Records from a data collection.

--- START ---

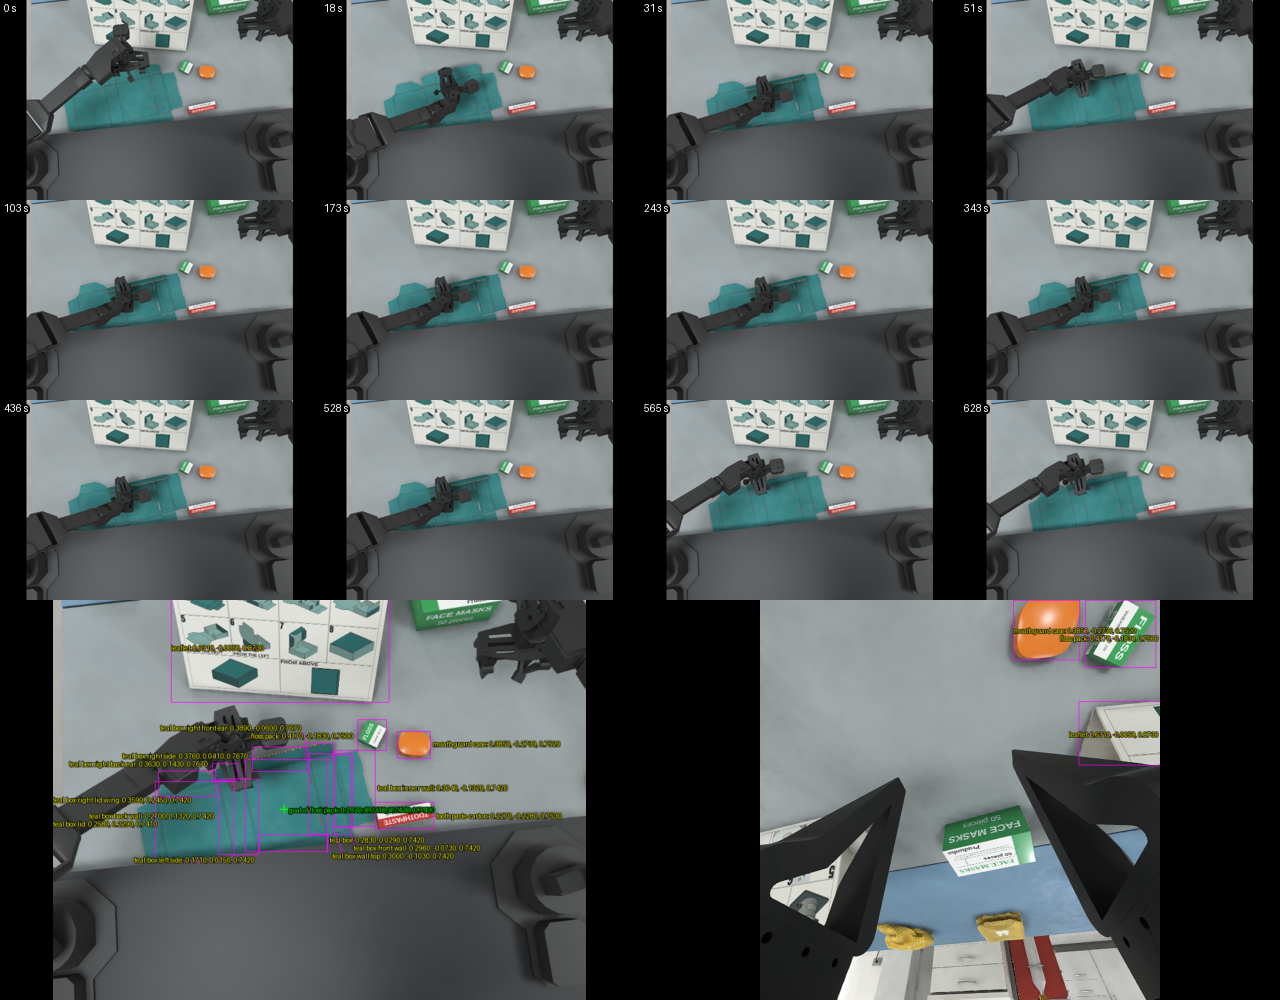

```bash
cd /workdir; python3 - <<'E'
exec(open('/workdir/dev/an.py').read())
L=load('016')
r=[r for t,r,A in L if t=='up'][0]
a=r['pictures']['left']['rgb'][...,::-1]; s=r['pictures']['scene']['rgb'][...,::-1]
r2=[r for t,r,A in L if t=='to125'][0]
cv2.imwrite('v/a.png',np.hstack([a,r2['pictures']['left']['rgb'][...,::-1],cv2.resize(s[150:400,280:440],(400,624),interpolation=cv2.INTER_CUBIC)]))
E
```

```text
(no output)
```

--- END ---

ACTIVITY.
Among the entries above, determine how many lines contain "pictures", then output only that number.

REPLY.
2